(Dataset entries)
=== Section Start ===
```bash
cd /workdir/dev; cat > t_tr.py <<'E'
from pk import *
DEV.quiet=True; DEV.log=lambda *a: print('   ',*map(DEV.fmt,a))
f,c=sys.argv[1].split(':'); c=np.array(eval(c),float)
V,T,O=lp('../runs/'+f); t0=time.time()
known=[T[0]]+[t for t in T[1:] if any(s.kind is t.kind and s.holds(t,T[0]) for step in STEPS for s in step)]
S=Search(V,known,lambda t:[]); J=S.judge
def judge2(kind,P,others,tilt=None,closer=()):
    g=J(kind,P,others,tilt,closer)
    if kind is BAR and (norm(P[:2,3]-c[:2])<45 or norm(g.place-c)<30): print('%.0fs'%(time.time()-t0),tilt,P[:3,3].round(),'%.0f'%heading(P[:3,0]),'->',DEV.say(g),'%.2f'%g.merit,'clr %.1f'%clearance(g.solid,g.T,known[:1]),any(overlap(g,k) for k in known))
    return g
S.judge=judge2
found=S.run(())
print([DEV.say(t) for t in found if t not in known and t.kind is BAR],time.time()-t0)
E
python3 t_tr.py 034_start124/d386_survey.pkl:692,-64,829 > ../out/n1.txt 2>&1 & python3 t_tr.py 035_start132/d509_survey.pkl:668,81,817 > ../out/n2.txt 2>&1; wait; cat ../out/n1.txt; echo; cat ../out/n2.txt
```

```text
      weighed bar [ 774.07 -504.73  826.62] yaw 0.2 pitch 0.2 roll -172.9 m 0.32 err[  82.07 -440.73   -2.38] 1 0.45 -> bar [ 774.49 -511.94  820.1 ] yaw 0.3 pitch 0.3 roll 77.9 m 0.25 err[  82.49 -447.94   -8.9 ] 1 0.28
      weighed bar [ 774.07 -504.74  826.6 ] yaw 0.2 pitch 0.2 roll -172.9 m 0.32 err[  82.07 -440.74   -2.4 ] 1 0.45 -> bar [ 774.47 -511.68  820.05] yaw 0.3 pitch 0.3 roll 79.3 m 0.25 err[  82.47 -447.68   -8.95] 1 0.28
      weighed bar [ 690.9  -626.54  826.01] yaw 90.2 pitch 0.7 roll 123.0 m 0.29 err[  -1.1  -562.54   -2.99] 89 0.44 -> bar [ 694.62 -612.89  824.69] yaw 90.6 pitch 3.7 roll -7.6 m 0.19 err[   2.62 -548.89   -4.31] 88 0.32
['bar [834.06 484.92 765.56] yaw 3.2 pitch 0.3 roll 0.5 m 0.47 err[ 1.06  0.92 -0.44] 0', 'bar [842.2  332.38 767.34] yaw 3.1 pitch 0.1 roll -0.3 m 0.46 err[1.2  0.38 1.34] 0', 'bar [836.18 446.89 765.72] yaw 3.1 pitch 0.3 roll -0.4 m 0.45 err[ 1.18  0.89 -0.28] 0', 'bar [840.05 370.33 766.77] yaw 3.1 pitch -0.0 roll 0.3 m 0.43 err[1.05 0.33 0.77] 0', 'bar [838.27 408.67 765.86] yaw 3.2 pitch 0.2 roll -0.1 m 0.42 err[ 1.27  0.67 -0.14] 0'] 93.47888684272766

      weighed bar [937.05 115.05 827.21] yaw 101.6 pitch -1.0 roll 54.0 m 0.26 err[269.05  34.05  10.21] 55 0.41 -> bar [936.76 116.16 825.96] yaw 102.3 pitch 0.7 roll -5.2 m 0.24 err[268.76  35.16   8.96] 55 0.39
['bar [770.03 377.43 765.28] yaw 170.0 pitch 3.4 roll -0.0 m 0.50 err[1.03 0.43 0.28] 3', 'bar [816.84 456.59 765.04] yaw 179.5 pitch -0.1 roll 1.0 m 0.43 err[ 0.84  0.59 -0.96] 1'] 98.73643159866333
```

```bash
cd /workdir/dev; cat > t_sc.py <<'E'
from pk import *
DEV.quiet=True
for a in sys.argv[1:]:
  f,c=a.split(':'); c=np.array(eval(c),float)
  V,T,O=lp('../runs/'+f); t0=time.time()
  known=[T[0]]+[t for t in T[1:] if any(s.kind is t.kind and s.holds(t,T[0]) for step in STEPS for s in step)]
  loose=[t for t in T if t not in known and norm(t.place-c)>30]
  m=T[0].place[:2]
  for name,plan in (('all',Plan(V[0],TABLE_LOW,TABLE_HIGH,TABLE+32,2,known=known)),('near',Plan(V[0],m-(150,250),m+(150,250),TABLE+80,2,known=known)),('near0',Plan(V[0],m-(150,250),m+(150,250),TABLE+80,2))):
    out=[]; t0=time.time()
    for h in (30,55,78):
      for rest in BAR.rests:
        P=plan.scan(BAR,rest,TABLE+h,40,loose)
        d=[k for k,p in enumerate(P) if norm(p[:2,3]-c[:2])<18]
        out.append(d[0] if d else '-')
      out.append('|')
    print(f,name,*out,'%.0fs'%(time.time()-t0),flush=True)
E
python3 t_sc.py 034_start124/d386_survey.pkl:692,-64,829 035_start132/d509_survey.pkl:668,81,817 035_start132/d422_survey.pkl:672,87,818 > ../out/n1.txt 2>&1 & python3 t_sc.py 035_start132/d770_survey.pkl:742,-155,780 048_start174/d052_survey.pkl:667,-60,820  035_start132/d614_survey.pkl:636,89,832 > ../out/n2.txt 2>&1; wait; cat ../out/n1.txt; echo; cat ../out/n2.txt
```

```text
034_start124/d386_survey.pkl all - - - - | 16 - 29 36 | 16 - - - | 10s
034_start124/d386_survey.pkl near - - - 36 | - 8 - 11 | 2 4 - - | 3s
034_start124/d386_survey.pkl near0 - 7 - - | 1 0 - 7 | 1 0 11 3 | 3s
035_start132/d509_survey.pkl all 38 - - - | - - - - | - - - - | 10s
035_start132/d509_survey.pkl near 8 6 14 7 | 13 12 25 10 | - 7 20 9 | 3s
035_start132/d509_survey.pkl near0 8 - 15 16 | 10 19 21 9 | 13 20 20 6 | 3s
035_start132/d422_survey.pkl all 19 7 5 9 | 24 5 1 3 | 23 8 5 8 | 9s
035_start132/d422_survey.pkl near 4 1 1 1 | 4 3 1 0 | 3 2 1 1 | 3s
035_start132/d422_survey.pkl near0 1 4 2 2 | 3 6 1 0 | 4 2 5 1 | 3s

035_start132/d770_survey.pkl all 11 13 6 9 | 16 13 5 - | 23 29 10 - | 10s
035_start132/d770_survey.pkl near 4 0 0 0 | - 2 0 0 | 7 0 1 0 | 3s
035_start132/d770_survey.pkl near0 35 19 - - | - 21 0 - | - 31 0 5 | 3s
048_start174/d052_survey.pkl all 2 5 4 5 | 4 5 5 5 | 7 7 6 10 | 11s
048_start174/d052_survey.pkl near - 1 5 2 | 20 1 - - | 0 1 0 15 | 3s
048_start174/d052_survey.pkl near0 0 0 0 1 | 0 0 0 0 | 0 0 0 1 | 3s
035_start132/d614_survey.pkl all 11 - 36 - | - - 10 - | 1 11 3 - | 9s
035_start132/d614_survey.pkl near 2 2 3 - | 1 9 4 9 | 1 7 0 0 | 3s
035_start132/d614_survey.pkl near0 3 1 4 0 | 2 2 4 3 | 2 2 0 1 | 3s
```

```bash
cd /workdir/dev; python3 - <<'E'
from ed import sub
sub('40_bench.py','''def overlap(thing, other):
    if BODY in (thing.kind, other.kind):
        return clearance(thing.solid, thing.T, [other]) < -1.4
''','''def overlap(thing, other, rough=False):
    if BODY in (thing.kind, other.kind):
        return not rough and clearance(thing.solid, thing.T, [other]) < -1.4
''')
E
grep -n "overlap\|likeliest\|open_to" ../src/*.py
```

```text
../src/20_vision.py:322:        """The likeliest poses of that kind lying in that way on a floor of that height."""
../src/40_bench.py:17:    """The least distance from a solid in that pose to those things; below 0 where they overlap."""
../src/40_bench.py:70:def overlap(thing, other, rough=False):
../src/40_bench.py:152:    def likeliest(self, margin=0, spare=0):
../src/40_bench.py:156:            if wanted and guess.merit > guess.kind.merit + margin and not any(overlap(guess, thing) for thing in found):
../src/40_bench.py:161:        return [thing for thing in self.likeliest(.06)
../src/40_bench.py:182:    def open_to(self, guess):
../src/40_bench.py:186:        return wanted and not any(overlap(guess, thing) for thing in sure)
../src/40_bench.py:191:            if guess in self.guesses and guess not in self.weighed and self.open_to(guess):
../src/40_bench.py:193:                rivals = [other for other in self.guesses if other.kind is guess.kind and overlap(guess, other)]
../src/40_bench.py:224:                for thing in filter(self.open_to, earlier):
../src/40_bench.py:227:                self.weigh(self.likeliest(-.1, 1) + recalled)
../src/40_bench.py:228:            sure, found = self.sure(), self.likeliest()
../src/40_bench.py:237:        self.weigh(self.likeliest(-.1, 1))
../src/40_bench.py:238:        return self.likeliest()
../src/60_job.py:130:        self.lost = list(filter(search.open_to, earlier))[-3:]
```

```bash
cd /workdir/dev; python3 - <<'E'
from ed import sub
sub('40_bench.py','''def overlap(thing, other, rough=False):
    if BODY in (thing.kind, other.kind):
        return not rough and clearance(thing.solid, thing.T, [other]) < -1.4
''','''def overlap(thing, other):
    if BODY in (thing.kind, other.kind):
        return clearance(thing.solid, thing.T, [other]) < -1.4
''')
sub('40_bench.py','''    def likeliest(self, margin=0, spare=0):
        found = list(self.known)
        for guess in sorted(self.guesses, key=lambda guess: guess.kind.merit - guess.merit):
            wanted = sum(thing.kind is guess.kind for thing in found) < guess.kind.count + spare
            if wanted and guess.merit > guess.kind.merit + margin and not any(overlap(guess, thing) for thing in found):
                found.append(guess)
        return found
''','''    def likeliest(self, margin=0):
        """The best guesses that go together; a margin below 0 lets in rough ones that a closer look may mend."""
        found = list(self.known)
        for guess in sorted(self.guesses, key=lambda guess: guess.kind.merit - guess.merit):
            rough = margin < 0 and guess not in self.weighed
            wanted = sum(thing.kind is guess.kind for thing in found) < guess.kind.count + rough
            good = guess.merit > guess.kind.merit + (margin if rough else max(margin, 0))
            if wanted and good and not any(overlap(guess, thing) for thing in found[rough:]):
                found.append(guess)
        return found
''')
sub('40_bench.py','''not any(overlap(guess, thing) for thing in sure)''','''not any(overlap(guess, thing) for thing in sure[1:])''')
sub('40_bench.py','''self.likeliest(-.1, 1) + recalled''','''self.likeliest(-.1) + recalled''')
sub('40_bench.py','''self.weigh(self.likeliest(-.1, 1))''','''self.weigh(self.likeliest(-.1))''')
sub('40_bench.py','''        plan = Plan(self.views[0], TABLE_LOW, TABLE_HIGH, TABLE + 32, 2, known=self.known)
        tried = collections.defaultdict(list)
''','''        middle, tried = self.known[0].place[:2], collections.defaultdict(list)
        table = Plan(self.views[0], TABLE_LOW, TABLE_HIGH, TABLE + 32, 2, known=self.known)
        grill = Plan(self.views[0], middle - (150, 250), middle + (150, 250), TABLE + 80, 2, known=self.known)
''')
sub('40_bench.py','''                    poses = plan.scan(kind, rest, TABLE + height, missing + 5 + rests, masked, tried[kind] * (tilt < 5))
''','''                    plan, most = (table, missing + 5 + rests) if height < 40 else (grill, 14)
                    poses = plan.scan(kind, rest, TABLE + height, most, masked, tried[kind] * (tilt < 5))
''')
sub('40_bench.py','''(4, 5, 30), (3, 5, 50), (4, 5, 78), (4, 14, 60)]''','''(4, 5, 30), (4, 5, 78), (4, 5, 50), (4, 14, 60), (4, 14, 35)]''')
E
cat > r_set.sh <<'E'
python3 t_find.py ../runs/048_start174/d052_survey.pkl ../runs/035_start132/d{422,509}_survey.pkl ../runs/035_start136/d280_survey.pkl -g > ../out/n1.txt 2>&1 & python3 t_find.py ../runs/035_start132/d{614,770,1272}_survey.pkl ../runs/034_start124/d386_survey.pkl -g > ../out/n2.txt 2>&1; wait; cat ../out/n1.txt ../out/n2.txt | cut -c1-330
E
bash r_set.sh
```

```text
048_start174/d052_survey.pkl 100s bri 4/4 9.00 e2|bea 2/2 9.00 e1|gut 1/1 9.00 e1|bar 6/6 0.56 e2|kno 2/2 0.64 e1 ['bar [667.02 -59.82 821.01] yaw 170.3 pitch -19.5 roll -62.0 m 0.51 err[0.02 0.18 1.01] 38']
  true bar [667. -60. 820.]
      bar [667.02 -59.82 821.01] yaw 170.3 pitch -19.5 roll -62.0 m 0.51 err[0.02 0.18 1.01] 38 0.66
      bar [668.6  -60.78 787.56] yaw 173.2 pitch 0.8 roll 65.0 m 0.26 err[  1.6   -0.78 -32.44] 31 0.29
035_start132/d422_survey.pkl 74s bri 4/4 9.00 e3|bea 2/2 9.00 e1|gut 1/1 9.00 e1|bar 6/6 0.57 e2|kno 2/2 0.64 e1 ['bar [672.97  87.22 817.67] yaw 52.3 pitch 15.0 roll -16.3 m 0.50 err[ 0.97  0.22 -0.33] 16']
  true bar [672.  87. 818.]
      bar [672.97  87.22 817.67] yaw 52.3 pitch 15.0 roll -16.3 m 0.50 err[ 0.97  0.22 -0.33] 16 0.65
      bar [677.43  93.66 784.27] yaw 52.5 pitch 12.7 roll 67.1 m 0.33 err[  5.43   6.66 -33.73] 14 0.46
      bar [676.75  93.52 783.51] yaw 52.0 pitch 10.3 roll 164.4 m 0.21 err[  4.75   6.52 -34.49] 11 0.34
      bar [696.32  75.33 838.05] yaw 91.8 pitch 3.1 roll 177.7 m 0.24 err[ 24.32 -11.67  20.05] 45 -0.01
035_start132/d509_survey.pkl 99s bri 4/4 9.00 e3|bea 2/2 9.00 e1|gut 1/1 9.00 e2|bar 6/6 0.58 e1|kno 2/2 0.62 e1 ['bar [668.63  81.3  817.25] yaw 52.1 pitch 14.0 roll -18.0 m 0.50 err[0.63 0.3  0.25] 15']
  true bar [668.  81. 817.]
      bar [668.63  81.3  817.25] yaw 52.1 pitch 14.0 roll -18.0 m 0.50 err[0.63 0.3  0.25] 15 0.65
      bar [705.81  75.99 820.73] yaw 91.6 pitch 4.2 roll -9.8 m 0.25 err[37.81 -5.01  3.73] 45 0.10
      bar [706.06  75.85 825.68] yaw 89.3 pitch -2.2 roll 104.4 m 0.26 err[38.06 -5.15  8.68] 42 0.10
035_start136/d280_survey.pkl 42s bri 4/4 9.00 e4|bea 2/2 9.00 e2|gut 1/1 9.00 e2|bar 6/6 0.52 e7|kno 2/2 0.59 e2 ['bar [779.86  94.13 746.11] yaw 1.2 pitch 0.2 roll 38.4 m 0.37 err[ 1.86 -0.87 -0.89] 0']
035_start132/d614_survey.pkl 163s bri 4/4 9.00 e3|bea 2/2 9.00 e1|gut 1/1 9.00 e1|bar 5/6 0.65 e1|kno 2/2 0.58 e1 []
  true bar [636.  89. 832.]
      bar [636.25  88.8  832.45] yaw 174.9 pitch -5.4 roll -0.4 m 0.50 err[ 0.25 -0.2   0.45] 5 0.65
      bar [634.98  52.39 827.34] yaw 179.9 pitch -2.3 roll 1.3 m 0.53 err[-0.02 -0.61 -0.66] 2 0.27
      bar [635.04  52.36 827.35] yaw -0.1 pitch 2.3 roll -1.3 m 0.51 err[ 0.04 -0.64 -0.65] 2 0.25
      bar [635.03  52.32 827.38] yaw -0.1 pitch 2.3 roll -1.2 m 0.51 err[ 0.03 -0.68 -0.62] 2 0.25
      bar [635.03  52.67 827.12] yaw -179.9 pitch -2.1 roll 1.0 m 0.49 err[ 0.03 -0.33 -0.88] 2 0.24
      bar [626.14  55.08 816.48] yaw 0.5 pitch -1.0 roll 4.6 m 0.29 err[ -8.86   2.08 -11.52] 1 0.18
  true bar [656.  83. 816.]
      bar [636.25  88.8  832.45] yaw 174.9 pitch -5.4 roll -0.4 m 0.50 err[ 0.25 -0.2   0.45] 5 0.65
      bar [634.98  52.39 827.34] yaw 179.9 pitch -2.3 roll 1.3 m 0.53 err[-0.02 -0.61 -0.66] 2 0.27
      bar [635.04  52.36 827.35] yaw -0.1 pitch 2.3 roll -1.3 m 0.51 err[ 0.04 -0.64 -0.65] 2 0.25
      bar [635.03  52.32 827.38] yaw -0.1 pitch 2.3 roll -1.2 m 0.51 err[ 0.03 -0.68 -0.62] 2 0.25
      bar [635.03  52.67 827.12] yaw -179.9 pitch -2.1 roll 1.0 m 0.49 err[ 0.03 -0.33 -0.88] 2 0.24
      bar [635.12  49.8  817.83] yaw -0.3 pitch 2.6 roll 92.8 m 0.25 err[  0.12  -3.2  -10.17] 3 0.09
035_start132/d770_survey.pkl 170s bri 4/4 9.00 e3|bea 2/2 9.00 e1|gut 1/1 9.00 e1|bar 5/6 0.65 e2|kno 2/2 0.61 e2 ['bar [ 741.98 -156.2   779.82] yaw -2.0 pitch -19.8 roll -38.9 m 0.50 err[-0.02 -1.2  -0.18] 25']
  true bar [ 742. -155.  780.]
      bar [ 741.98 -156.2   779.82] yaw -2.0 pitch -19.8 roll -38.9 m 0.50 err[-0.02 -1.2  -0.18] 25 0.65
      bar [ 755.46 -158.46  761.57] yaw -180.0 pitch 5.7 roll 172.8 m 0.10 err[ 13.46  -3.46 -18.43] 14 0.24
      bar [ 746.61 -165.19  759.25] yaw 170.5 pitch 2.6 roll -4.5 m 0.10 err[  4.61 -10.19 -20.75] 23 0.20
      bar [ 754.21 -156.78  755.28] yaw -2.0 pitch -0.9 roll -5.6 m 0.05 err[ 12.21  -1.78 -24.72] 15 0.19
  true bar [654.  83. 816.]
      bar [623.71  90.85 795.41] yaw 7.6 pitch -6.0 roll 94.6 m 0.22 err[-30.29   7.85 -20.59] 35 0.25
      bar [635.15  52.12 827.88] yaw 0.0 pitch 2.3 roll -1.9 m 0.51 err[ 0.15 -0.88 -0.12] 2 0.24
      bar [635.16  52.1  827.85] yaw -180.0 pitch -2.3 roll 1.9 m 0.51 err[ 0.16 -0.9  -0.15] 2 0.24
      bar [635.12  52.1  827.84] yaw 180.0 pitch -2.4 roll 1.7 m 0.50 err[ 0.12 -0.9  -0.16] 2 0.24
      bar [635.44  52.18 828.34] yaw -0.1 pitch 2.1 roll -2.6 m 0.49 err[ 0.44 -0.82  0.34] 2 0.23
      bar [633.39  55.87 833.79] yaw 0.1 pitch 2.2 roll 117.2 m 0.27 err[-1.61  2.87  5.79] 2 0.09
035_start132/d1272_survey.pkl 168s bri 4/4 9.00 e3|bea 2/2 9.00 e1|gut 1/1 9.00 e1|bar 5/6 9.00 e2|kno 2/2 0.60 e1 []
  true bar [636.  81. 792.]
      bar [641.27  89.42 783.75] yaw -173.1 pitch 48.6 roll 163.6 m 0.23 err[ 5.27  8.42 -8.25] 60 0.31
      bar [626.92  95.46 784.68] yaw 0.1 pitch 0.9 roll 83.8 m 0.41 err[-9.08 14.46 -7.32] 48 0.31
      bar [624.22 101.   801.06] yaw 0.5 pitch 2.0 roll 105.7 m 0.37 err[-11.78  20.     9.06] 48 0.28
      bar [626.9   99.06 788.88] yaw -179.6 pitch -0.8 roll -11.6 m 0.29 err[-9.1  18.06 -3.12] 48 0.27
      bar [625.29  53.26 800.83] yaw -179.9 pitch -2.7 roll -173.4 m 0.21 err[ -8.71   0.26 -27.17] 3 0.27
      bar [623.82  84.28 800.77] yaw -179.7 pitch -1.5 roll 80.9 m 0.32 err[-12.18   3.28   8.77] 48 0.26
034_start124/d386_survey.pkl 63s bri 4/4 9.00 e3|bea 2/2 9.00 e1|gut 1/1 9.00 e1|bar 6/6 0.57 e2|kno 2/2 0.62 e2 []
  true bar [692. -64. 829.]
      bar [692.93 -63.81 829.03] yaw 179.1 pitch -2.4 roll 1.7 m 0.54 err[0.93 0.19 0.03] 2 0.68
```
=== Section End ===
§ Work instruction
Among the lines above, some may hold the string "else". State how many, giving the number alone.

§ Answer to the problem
3